Man In Progress Quenching Your Thirst For Knowledge

12Feb/110

Consolidating to Get Out of Debt

Many financial experts agree that consolidating your debts is the best option to consider if you have several debts. There are two debt consolidation options that you can use depending on your financial capacity and preference.

Merge your balances into one account – This is actually simple because you can do it yourself. All you have to do is transfer your other balances into one account that has the lowest interest and finance charges. When you do this, you need to inform your creditors about your effort so that no delayed or default payments will be reported to the credit bureaus. This allows you to simplify your payments to your creditors because you need not to pay several times each month or get confused with the various payment dates. Consolidating your debts will only require you to make one payment every month to the account where you transferred all your balances.

Consolidation with an unsecured loan – Once you have combined all your balances, you will have to file for a debt consolidation loan from either the agency that assists you or from a lender that offers this kind of loan. This option may not be applicable to all because some lenders consider your credit score. However, there are some lenders that approve your loan but a higher interest will be imposed so be very careful with the option that you use. You may be able to pay your other debts but again you have a new loan to deal with. If you are not comfortable with the potential consequences of this method then do not opt for this one.
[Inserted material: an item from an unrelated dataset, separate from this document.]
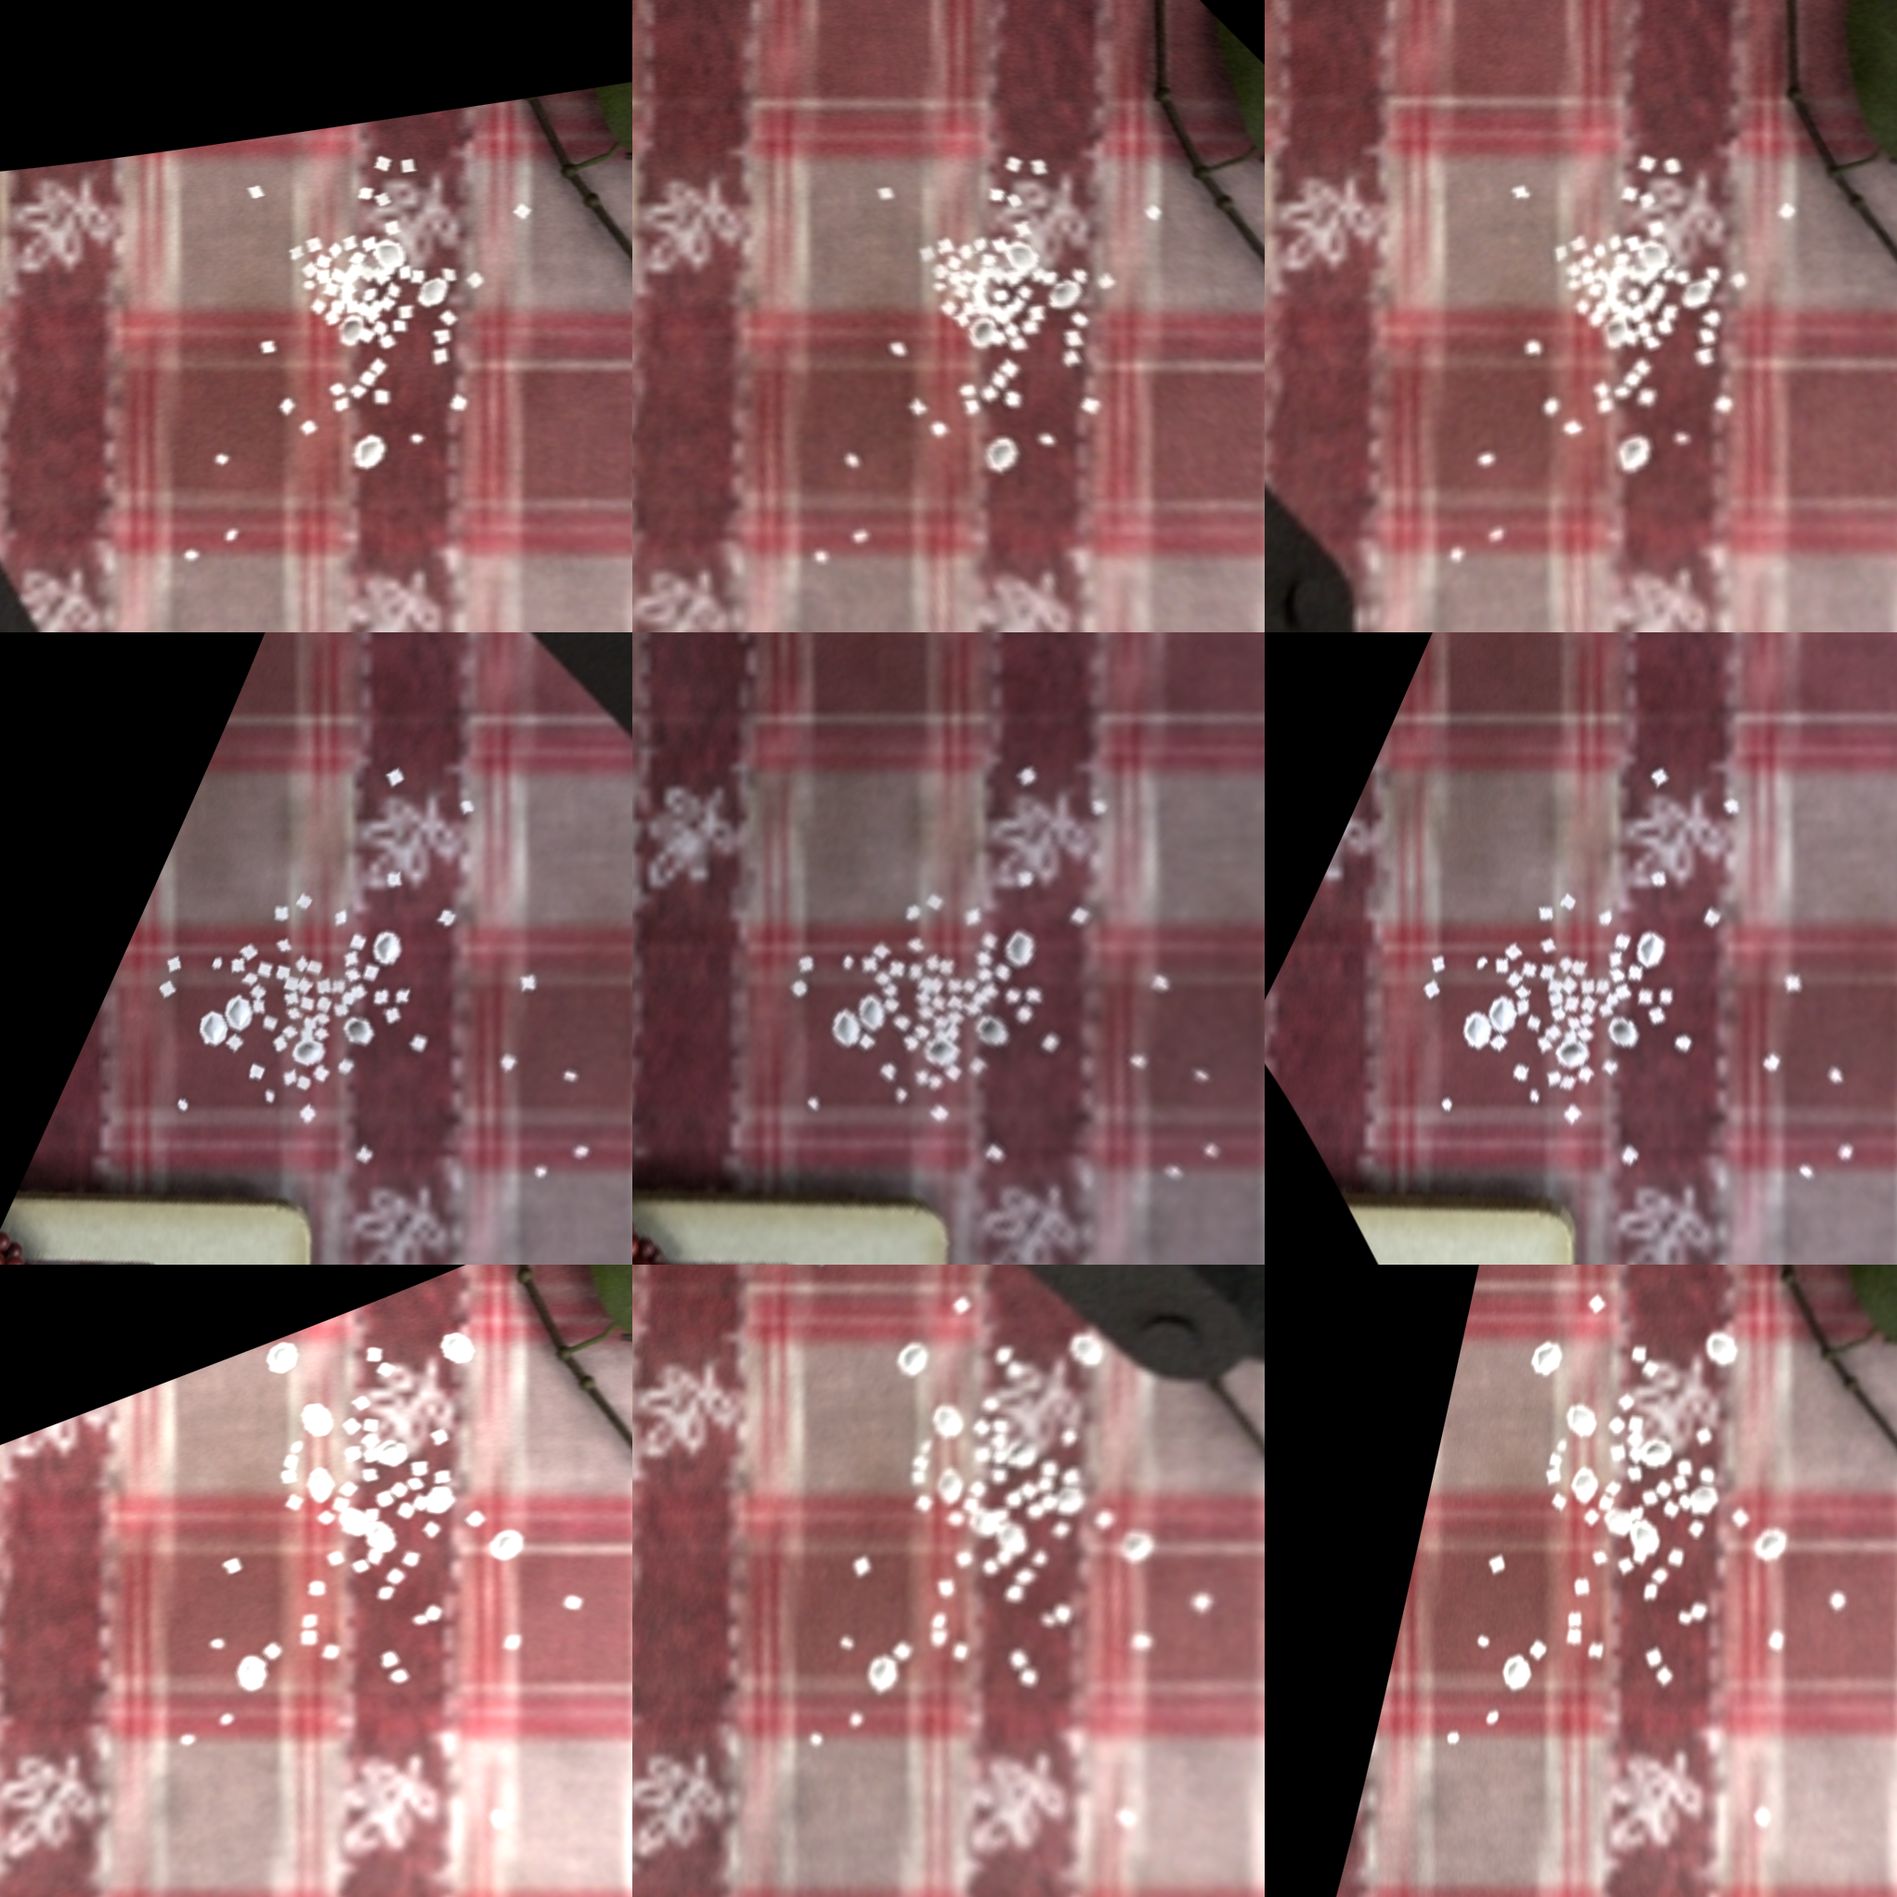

The best way to know if it is really the approach for you is to get the guidance of a financial expert to help you evaluate your finances and your capacity to pay.

Consolidation with a home equity loan – Getting a secured loan can be the easiest way to get a loan and reduce debt faster. But since this is a secured loan, you need to have collateral to present to your lender which can be your home or car equity. The amount of your loan is determined by your collateral so the higher the value of the property, the higher the approved loan amount. This option is recommended to those who have real huge amounts of debts that can be detrimental to your credit score. Otherwise, other options may just be enough to resolve your financial troubles.

These debt consolidation options have advantages and disadvantages so you need to weigh things. Select an option that is appropriate to your needs and will not cause any setbacks to your cash flow and credit score.